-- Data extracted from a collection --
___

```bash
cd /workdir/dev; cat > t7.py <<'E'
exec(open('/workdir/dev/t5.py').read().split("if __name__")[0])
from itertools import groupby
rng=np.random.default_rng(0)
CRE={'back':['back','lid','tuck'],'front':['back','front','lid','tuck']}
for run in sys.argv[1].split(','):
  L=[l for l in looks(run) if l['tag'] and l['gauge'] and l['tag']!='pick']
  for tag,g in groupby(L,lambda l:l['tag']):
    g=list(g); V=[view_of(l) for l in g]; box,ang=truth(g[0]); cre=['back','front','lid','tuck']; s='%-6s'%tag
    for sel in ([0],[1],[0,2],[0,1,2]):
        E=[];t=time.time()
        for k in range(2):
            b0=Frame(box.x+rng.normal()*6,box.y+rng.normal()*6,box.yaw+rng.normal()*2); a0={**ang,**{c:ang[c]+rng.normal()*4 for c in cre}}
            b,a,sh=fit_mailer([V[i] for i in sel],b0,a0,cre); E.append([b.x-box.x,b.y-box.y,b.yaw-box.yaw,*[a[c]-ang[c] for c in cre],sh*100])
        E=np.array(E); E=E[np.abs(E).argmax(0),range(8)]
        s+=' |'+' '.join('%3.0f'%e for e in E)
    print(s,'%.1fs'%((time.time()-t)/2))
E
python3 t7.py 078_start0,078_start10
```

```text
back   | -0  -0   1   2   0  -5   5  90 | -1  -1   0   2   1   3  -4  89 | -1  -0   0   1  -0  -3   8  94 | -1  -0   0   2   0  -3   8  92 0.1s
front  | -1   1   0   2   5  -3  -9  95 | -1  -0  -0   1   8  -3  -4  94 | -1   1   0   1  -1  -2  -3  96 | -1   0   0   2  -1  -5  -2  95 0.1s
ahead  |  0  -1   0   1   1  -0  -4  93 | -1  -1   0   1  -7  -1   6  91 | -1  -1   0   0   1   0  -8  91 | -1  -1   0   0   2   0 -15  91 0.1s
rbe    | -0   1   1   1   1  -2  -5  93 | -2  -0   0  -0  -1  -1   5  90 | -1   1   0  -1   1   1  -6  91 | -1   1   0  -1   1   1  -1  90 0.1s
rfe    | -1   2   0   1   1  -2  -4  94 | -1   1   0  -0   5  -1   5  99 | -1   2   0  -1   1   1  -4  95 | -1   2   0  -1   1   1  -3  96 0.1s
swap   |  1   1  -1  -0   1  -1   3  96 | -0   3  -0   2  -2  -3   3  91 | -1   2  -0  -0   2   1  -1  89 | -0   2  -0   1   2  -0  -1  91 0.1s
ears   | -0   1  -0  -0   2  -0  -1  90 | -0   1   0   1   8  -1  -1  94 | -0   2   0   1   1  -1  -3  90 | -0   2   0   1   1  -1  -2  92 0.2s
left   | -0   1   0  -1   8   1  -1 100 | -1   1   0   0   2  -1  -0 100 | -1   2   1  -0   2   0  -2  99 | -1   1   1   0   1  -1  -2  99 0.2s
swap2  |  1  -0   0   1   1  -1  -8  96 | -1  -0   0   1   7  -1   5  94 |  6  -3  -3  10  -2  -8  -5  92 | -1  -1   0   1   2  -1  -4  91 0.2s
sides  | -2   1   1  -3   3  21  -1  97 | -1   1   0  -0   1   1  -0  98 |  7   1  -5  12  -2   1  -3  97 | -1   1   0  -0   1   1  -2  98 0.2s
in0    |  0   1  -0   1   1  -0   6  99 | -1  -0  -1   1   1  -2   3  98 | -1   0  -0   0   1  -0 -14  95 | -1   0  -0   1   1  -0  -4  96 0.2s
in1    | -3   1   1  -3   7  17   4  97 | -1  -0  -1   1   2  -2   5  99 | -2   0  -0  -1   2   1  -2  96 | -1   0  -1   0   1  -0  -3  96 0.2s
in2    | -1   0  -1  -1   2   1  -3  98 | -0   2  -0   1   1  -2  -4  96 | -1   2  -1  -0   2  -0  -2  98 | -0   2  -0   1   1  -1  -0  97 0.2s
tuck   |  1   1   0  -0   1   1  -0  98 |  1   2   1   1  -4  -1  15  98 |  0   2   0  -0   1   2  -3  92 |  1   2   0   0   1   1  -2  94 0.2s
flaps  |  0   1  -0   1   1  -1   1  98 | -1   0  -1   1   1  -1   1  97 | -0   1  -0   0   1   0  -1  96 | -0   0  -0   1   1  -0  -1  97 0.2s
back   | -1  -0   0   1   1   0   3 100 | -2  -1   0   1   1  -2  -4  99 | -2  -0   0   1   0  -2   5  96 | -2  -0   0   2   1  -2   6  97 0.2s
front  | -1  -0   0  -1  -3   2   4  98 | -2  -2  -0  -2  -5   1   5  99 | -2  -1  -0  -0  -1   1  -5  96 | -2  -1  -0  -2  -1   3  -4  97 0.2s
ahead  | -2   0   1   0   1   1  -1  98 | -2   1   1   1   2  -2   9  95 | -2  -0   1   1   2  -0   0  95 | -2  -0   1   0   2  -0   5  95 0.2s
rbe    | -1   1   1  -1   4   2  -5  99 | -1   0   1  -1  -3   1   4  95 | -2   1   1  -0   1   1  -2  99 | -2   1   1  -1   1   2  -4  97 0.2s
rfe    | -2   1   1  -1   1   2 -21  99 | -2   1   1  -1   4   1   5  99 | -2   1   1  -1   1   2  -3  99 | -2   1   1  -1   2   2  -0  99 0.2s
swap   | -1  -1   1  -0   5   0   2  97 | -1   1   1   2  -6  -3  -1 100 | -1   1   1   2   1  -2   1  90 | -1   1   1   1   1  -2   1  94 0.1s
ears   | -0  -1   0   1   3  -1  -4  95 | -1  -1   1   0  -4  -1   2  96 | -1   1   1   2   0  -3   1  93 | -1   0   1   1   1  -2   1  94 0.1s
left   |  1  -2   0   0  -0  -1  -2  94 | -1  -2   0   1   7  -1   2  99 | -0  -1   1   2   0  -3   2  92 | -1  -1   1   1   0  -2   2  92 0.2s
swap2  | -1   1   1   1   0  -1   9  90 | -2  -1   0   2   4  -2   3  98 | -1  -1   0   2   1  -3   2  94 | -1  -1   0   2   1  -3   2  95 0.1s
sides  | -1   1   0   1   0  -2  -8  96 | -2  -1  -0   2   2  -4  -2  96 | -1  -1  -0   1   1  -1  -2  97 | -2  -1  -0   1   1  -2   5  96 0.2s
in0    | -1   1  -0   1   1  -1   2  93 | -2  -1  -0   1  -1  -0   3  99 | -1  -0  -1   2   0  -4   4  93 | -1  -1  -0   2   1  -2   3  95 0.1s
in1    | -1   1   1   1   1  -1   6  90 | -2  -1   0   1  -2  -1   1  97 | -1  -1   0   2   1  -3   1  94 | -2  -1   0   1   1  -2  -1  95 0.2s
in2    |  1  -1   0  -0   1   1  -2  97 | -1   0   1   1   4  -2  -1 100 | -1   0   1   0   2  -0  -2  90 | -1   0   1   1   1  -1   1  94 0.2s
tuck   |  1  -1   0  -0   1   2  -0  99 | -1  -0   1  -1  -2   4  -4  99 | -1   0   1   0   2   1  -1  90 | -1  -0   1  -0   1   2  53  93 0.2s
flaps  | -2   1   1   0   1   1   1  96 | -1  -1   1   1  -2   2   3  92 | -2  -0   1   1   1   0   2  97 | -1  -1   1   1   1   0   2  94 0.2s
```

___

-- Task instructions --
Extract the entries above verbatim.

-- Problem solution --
```bash
cd /workdir/dev; cat > t7.py <<'E'
exec(open('/workdir/dev/t5.py').read().split("if __name__")[0])
from itertools import groupby
rng=np.random.default_rng(0)
CRE={'back':['back','lid','tuck'],'front':['back','front','lid','tuck']}
for run in sys.argv[1].split(','):
  L=[l for l in looks(run) if l['tag'] and l['gauge'] and l['tag']!='pick']
  for tag,g in groupby(L,lambda l:l['tag']):
    g=list(g); V=[view_of(l) for l in g]; box,ang=truth(g[0]); cre=['back','front','lid','tuck']; s='%-6s'%tag
    for sel in ([0],[1],[0,2],[0,1,2]):
        E=[];t=time.time()
        for k in range(2):
            b0=Frame(box.x+rng.normal()*6,box.y+rng.normal()*6,box.yaw+rng.normal()*2); a0={**ang,**{c:ang[c]+rng.normal()*4 for c in cre}}
            b,a,sh=fit_mailer([V[i] for i in sel],b0,a0,cre); E.append([b.x-box.x,b.y-box.y,b.yaw-box.yaw,*[a[c]-ang[c] for c in cre],sh*100])
        E=np.array(E); E=E[np.abs(E).argmax(0),range(8)]
        s+=' |'+' '.join('%3.0f'%e for e in E)
    print(s,'%.1fs'%((time.time()-t)/2))
E
python3 t7.py 078_start0,078_start10
```

```text
back   | -0  -0   1   2   0  -5   5  90 | -1  -1   0   2   1   3  -4  89 | -1  -0   0   1  -0  -3   8  94 | -1  -0   0   2   0  -3   8  92 0.1s
front  | -1   1   0   2   5  -3  -9  95 | -1  -0  -0   1   8  -3  -4  94 | -1   1   0   1  -1  -2  -3  96 | -1   0   0   2  -1  -5  -2  95 0.1s
ahead  |  0  -1   0   1   1  -0  -4  93 | -1  -1   0   1  -7  -1   6  91 | -1  -1   0   0   1   0  -8  91 | -1  -1   0   0   2   0 -15  91 0.1s
rbe    | -0   1   1   1   1  -2  -5  93 | -2  -0   0  -0  -1  -1   5  90 | -1   1   0  -1   1   1  -6  91 | -1   1   0  -1   1   1  -1  90 0.1s
rfe    | -1   2   0   1   1  -2  -4  94 | -1   1   0  -0   5  -1   5  99 | -1   2   0  -1   1   1  -4  95 | -1   2   0  -1   1   1  -3  96 0.1s
swap   |  1   1  -1  -0   1  -1   3  96 | -0   3  -0   2  -2  -3   3  91 | -1   2  -0  -0   2   1  -1  89 | -0   2  -0   1   2  -0  -1  91 0.1s
ears   | -0   1  -0  -0   2  -0  -1  90 | -0   1   0   1   8  -1  -1  94 | -0   2   0   1   1  -1  -3  90 | -0   2   0   1   1  -1  -2  92 0.2s
left   | -0   1   0  -1   8   1  -1 100 | -1   1   0   0   2  -1  -0 100 | -1   2   1  -0   2   0  -2  99 | -1   1   1   0   1  -1  -2  99 0.2s
swap2  |  1  -0   0   1   1  -1  -8  96 | -1  -0   0   1   7  -1   5  94 |  6  -3  -3  10  -2  -8  -5  92 | -1  -1   0   1   2  -1  -4  91 0.2s
sides  | -2   1   1  -3   3  21  -1  97 | -1   1   0  -0   1   1  -0  98 |  7   1  -5  12  -2   1  -3  97 | -1   1   0  -0   1   1  -2  98 0.2s
in0    |  0   1  -0   1   1  -0   6  99 | -1  -0  -1   1   1  -2   3  98 | -1   0  -0   0   1  -0 -14  95 | -1   0  -0   1   1  -0  -4  96 0.2s
in1    | -3   1   1  -3   7  17   4  97 | -1  -0  -1   1   2  -2   5  99 | -2   0  -0  -1   2   1  -2  96 | -1   0  -1   0   1  -0  -3  96 0.2s
in2    | -1   0  -1  -1   2   1  -3  98 | -0   2  -0   1   1  -2  -4  96 | -1   2  -1  -0   2  -0  -2  98 | -0   2  -0   1   1  -1  -0  97 0.2s
tuck   |  1   1   0  -0   1   1  -0  98 |  1   2   1   1  -4  -1  15  98 |  0   2   0  -0   1   2  -3  92 |  1   2   0   0   1   1  -2  94 0.2s
flaps  |  0   1  -0   1   1  -1   1  98 | -1   0  -1   1   1  -1   1  97 | -0   1  -0   0   1   0  -1  96 | -0   0  -0   1   1  -0  -1  97 0.2s
back   | -1  -0   0   1   1   0   3 100 | -2  -1   0   1   1  -2  -4  99 | -2  -0   0   1   0  -2   5  96 | -2  -0   0   2   1  -2   6  97 0.2s
front  | -1  -0   0  -1  -3   2   4  98 | -2  -2  -0  -2  -5   1   5  99 | -2  -1  -0  -0  -1   1  -5  96 | -2  -1  -0  -2  -1   3  -4  97 0.2s
ahead  | -2   0   1   0   1   1  -1  98 | -2   1   1   1   2  -2   9  95 | -2  -0   1   1   2  -0   0  95 | -2  -0   1   0   2  -0   5  95 0.2s
rbe    | -1   1   1  -1   4   2  -5  99 | -1   0   1  -1  -3   1   4  95 | -2   1   1  -0   1   1  -2  99 | -2   1   1  -1   1   2  -4  97 0.2s
rfe    | -2   1   1  -1   1   2 -21  99 | -2   1   1  -1   4   1   5  99 | -2   1   1  -1   1   2  -3  99 | -2   1   1  -1   2   2  -0  99 0.2s
swap   | -1  -1   1  -0   5   0   2  97 | -1   1   1   2  -6  -3  -1 100 | -1   1   1   2   1  -2   1  90 | -1   1   1   1   1  -2   1  94 0.1s
ears   | -0  -1   0   1   3  -1  -4  95 | -1  -1   1   0  -4  -1   2  96 | -1   1   1   2   0  -3   1  93 | -1   0   1   1   1  -2   1  94 0.1s
left   |  1  -2   0   0  -0  -1  -2  94 | -1  -2   0   1   7  -1   2  99 | -0  -1   1   2   0  -3   2  92 | -1  -1   1   1   0  -2   2  92 0.2s
swap2  | -1   1   1   1   0  -1   9  90 | -2  -1   0   2   4  -2   3  98 | -1  -1   0   2   1  -3   2  94 | -1  -1   0   2   1  -3   2  95 0.1s
sides  | -1   1   0   1   0  -2  -8  96 | -2  -1  -0   2   2  -4  -2  96 | -1  -1  -0   1   1  -1  -2  97 | -2  -1  -0   1   1  -2   5  96 0.2s
in0    | -1   1  -0   1   1  -1   2  93 | -2  -1  -0   1  -1  -0   3  99 | -1  -0  -1   2   0  -4   4  93 | -1  -1  -0   2   1  -2   3  95 0.1s
in1    | -1   1   1   1   1  -1   6  90 | -2  -1   0   1  -2  -1   1  97 | -1  -1   0   2   1  -3   1  94 | -2  -1   0   1   1  -2  -1  95 0.2s
in2    |  1  -1   0  -0   1   1  -2  97 | -1   0   1   1   4  -2  -1 100 | -1   0   1   0   2  -0  -2  90 | -1   0   1   1   1  -1   1  94 0.2s
tuck   |  1  -1   0  -0   1   2  -0  99 | -1  -0   1  -1  -2   4  -4  99 | -1   0   1   0   2   1  -1  90 | -1  -0   1  -0   1   2  53  93 0.2s
flaps  | -2   1   1   0   1   1   1  96 | -1  -1   1   1  -2   2   3  92 | -2  -0   1   1   1   0   2  97 | -1  -1   1   1   1   0   2  94 0.2s
```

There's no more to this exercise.